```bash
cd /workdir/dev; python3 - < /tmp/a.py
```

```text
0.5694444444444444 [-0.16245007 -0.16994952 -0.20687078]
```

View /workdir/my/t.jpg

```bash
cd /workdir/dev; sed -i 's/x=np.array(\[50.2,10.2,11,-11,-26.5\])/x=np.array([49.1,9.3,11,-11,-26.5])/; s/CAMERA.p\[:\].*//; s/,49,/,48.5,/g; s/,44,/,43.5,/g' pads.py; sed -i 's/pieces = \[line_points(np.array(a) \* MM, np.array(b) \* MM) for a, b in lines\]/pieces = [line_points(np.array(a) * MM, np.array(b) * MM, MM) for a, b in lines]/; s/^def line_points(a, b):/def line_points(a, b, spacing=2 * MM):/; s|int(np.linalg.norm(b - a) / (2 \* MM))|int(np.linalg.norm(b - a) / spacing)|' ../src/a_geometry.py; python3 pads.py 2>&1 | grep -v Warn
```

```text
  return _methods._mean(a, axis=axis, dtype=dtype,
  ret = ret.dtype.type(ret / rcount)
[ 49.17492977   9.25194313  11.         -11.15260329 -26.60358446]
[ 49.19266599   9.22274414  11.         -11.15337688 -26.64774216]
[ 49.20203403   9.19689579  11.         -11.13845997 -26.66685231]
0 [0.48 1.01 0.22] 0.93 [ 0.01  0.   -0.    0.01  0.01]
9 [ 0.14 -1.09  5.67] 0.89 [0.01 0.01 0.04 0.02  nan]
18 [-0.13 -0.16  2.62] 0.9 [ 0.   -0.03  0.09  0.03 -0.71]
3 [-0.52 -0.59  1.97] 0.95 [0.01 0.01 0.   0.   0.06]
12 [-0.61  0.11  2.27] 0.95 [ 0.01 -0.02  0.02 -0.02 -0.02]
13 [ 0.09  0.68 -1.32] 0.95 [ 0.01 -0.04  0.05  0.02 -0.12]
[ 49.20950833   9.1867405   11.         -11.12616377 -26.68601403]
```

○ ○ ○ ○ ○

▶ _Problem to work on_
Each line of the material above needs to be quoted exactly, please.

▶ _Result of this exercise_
```bash
cd /workdir/dev; python3 - < /tmp/a.py
```

```text
0.5694444444444444 [-0.16245007 -0.16994952 -0.20687078]
```

View /workdir/my/t.jpg

```bash
cd /workdir/dev; sed -i 's/x=np.array(\[50.2,10.2,11,-11,-26.5\])/x=np.array([49.1,9.3,11,-11,-26.5])/; s/CAMERA.p\[:\].*//; s/,49,/,48.5,/g; s/,44,/,43.5,/g' pads.py; sed -i 's/pieces = \[line_points(np.array(a) \* MM, np.array(b) \* MM) for a, b in lines\]/pieces = [line_points(np.array(a) * MM, np.array(b) * MM, MM) for a, b in lines]/; s/^def line_points(a, b):/def line_points(a, b, spacing=2 * MM):/; s|int(np.linalg.norm(b - a) / (2 \* MM))|int(np.linalg.norm(b - a) / spacing)|' ../src/a_geometry.py; python3 pads.py 2>&1 | grep -v Warn
```

```text
  return _methods._mean(a, axis=axis, dtype=dtype,
  ret = ret.dtype.type(ret / rcount)
[ 49.17492977   9.25194313  11.         -11.15260329 -26.60358446]
[ 49.19266599   9.22274414  11.         -11.15337688 -26.64774216]
[ 49.20203403   9.19689579  11.         -11.13845997 -26.66685231]
0 [0.48 1.01 0.22] 0.93 [ 0.01  0.   -0.    0.01  0.01]
9 [ 0.14 -1.09  5.67] 0.89 [0.01 0.01 0.04 0.02  nan]
18 [-0.13 -0.16  2.62] 0.9 [ 0.   -0.03  0.09  0.03 -0.71]
3 [-0.52 -0.59  1.97] 0.95 [0.01 0.01 0.   0.   0.06]
12 [-0.61  0.11  2.27] 0.95 [ 0.01 -0.02  0.02 -0.02 -0.02]
13 [ 0.09  0.68 -1.32] 0.95 [ 0.01 -0.04  0.05  0.02 -0.12]
[ 49.20950833   9.1867405   11.         -11.12616377 -26.68601403]
```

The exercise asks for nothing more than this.